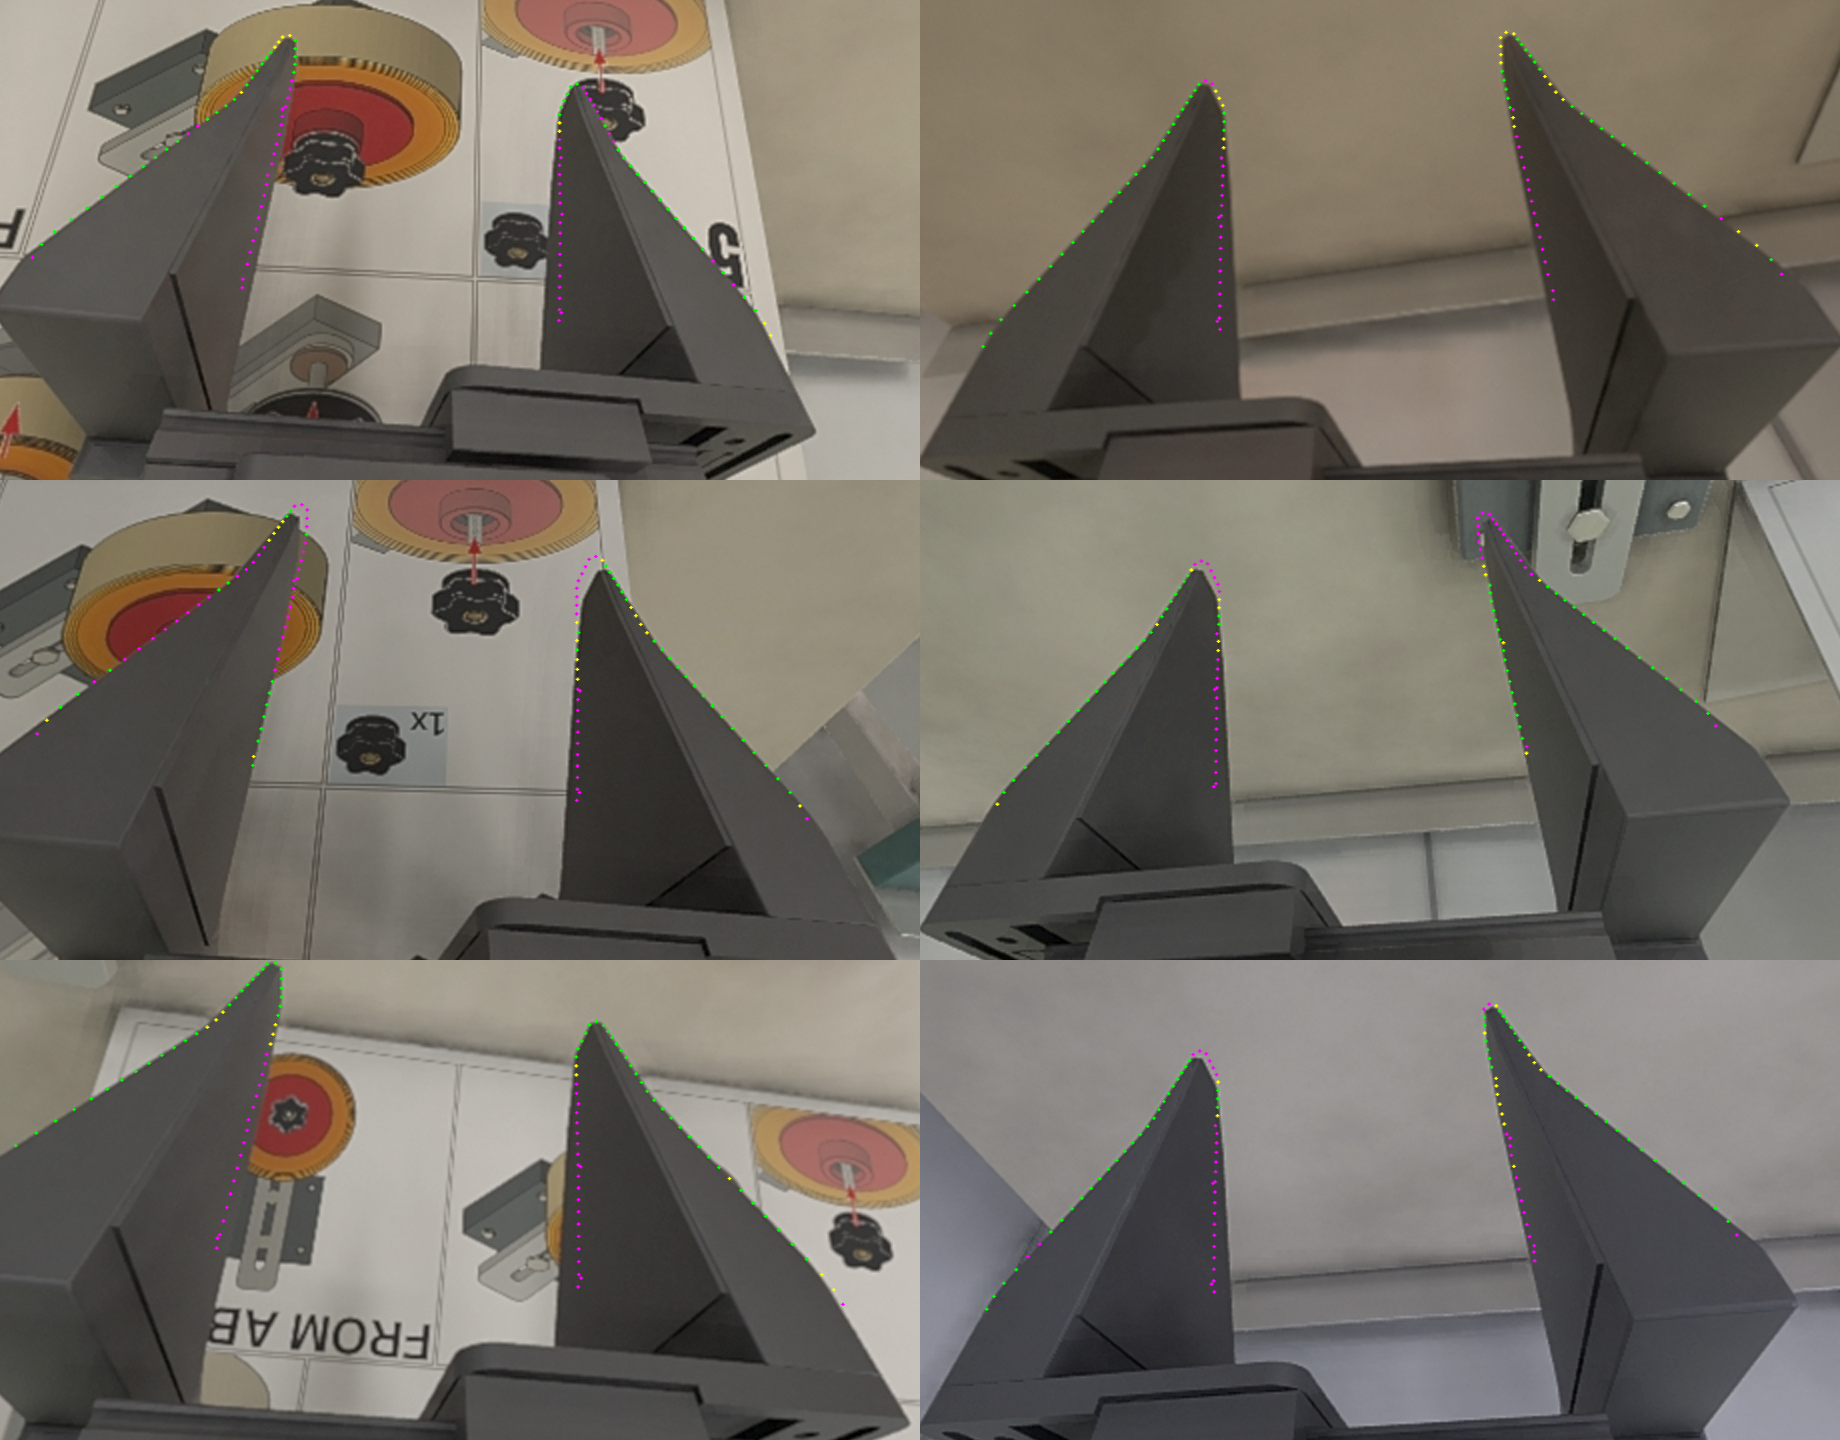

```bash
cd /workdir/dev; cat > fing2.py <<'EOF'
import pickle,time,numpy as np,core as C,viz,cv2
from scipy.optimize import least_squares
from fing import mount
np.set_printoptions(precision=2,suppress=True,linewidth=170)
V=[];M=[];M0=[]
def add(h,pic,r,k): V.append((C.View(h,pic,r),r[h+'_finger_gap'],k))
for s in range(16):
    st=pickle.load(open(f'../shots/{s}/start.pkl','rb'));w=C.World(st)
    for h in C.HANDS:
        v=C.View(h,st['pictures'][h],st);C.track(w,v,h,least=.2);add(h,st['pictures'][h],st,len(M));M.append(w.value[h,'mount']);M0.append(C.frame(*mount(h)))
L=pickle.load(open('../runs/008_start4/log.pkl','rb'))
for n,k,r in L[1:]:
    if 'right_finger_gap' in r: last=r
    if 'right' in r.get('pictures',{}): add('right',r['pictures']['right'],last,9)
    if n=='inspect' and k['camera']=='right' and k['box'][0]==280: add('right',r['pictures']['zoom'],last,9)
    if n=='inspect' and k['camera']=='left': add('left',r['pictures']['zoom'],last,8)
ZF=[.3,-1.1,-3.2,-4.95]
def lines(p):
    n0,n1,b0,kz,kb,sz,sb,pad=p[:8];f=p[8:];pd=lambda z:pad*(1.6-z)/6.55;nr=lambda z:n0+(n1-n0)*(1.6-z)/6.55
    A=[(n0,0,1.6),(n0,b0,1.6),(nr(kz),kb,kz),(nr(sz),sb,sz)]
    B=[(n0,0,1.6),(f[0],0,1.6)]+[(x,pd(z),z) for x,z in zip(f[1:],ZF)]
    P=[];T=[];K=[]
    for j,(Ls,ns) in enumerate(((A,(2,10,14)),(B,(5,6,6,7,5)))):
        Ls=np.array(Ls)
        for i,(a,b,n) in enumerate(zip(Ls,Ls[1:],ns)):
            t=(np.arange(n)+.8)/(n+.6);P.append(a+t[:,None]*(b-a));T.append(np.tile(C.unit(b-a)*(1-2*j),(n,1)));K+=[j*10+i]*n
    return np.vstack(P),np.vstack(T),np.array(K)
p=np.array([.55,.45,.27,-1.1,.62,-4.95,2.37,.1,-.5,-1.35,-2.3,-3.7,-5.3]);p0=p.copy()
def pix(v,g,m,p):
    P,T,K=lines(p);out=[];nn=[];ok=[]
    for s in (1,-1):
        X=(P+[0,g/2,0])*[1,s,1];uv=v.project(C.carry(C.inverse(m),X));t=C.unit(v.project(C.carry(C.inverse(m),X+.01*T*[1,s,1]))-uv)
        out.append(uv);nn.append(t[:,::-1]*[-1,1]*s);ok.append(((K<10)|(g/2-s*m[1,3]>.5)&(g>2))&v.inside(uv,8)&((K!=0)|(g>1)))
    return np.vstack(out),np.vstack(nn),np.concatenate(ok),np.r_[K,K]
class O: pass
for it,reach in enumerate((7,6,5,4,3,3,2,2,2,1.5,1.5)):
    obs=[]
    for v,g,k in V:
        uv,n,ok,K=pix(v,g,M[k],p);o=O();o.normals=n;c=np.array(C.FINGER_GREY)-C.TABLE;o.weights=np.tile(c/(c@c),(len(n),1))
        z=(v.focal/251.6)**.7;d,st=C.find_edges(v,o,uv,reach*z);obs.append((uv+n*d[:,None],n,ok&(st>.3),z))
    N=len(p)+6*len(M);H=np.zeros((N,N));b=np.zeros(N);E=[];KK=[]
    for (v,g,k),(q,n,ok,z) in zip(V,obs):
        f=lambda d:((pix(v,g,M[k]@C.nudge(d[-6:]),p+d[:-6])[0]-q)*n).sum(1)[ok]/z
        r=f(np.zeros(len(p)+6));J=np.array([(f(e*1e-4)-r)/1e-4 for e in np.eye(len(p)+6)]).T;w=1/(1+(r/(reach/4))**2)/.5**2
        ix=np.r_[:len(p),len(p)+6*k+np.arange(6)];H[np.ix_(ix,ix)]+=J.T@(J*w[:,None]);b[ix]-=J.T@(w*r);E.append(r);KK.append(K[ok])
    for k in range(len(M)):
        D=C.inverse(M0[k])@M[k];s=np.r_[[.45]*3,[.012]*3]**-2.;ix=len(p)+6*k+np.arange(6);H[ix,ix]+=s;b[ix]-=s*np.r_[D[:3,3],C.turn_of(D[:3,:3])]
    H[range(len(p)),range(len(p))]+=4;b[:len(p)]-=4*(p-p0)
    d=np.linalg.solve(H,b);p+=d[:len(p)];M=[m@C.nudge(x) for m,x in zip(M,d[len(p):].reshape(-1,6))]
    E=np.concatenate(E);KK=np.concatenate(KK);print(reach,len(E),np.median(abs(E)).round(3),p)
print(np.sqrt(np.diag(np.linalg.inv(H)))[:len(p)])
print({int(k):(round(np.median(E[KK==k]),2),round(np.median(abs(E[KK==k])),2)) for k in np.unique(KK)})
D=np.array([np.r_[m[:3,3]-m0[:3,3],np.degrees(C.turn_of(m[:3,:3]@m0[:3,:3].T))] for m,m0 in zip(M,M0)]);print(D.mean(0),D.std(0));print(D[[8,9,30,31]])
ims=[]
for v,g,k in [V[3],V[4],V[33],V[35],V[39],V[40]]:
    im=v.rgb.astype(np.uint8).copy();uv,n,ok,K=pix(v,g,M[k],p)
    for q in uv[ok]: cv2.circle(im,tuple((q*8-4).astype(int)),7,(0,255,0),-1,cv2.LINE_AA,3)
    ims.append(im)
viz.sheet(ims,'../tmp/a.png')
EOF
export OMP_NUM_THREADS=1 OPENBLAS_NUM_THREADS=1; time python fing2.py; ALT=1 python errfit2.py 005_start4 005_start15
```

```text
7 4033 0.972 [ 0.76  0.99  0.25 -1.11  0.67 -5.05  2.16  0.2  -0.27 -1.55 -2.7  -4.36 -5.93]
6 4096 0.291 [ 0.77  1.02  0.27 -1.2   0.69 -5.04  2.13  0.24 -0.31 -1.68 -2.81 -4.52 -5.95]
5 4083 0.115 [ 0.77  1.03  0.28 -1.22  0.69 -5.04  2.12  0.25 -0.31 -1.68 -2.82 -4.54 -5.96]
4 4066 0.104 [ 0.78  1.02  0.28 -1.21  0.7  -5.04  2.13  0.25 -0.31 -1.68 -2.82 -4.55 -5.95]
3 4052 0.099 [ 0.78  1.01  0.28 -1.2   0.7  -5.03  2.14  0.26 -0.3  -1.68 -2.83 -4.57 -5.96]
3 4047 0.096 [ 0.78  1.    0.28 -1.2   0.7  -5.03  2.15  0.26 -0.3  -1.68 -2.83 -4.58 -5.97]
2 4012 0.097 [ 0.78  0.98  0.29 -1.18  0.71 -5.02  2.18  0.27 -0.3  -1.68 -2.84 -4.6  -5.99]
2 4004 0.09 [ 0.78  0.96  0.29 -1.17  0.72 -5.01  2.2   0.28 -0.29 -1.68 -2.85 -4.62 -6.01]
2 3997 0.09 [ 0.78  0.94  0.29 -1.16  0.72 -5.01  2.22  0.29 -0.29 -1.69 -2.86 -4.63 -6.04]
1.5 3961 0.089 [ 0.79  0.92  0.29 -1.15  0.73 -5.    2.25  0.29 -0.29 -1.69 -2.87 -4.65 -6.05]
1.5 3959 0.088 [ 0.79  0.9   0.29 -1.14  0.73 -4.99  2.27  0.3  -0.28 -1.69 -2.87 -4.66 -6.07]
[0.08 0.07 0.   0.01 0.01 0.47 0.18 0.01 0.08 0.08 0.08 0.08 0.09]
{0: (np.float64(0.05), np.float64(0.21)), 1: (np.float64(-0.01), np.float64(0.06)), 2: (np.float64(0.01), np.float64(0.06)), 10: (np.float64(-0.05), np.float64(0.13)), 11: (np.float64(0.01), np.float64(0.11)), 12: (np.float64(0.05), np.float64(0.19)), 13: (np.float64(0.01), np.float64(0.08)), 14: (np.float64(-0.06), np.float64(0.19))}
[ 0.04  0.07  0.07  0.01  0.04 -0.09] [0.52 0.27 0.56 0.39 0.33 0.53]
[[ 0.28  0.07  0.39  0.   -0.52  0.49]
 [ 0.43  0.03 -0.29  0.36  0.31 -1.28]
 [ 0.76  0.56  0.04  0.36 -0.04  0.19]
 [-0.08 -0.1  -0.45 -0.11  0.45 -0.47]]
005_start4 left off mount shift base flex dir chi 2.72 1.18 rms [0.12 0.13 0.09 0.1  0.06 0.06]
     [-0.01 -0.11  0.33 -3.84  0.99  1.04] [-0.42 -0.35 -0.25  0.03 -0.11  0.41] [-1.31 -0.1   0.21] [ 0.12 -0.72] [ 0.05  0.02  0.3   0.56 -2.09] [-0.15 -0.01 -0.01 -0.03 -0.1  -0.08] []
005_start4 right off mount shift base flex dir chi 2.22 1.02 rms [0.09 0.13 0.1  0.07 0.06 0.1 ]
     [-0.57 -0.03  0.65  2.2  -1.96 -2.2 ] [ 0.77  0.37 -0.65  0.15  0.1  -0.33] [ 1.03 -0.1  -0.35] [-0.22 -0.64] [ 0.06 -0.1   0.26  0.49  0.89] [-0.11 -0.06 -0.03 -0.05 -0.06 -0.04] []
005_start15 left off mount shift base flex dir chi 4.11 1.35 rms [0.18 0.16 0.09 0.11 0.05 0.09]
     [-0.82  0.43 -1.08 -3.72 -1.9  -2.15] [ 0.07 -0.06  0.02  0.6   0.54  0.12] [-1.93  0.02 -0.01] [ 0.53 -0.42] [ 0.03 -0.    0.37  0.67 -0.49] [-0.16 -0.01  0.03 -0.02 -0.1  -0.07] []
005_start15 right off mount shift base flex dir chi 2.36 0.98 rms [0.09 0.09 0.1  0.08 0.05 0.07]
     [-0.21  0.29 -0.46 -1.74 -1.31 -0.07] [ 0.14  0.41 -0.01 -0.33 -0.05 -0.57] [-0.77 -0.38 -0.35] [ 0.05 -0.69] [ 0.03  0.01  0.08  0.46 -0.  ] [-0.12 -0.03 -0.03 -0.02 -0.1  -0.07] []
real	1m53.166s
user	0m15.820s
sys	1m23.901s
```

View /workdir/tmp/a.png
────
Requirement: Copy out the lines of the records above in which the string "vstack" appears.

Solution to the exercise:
    return np.vstack(P),np.vstack(T),np.array(K)
    return np.vstack(out),np.vstack(nn),np.concatenate(ok),np.r_[K,K]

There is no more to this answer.